Mere steps from Michigan Avenue, there is a bright pink machine with two magical words written on it: CUPCAKE ATM.
Basically, it’s the best vending machine of all time.
I discovered it while walking to a friend’s house after a Friday-evening happy hour. As we got nearer, one in our group suddenly squealed with delight. “You live right by the cupcake ATM!” she said in a surprisingly high octave. Cue the dramatic music. Cue the slo-mo montage of us running through a meadow—a meadow filled with cupcakes, slowly and deliciously spilling over the grass. Or more accurately, cue my mouth dropping as I said, “There’s a cupcake ATM?”
Obviously, we stopped. It was about 9 p.m. on a Friday night, yet there was a line. I had never been so excited to pick out a cupcake. And I had certainly never been this excited to stand in an ATM line. But I did, hovering behind other grown-up men and women also eagerly waiting to get a cupcake out of a vending machine on their Friday night. Finally, it was my turn.
The pink machine’s screen read Touch to Begin. I pressed my finger to the screen, and images of cupcake options appeared. Carrot. Gluten-free red velvet. Cinnamon sugar. Coconut. Doggy cupcake. Yes, that’s right. There’s even a doggy cupcake—a sugar-free cupcake with a yogurt frosting that’s safe for pooches to eat.
I couldn’t decide. There were so many people behind me! So much pressure. Before I fully understood what was happening, I pressed the cinnamon-sugar option and was scanning my Visa. (It’s $4 per cupcake. Don’t expect a receipt.)
The machine whirred, and in a mere moment, the pink cylinder below the touchscreen swirled open. There it was: a brown box with, presumably, a cupcake inside. I grabbed it and walked back to my friends. When I opened it before them, I felt like I’d just won a prize.

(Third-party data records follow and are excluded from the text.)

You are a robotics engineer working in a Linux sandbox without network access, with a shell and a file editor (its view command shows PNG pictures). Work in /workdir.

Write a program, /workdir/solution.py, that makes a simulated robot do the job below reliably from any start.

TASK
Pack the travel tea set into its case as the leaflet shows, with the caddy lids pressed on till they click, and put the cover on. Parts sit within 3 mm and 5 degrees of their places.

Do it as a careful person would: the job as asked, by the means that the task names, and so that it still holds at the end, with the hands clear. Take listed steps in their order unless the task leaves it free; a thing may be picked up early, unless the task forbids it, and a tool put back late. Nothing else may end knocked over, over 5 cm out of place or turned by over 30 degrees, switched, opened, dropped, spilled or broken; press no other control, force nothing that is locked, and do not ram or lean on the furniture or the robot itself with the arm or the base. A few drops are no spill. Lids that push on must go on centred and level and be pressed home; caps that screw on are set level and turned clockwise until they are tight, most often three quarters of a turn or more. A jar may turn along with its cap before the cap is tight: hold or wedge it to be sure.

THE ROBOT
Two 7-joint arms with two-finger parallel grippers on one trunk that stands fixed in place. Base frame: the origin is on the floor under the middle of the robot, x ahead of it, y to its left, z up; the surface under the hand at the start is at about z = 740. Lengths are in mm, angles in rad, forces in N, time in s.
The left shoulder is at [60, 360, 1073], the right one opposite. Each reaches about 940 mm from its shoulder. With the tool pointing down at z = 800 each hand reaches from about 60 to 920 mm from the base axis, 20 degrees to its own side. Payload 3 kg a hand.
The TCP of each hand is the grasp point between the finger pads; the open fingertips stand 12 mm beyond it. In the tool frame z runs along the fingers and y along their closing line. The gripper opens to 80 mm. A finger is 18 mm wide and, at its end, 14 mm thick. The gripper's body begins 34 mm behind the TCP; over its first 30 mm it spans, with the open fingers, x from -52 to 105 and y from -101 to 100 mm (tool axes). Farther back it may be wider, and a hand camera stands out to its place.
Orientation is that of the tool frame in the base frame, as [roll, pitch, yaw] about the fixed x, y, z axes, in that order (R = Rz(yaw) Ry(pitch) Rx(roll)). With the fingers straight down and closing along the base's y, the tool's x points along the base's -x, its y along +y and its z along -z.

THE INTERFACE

The feeling was short-lived. I’d managed to pick one without any frosting! Had I done my research, I would have known that the cinnamon-sugar cupcake was a “lightly spiced buttermilk cake dusted with cinnamon sugar,” as it’s described on the
Sprinkles Cupcakes website. However, frosting or no, the cupcake was soft, tasty, and clearly fresh.
My friend generously gave me a bite of her red velvet cupcake, covered with a thick swirl of cream-cheese frosting. The frosting was delicious, but the cupcake was a little dry. I was no longer so crushed by my choice.
Either way, it was a Friday night, and I had just bought a cupcake out of a pink vending machine. I was happy. Everything was all right with the world.
Open 24 hours, the Sprinkles Cupcakes ATM is located at 50 E. Walton St. and is restocked day and night with a variety of fresh cupcake flavors for $4 each. Take your mom—or your dog.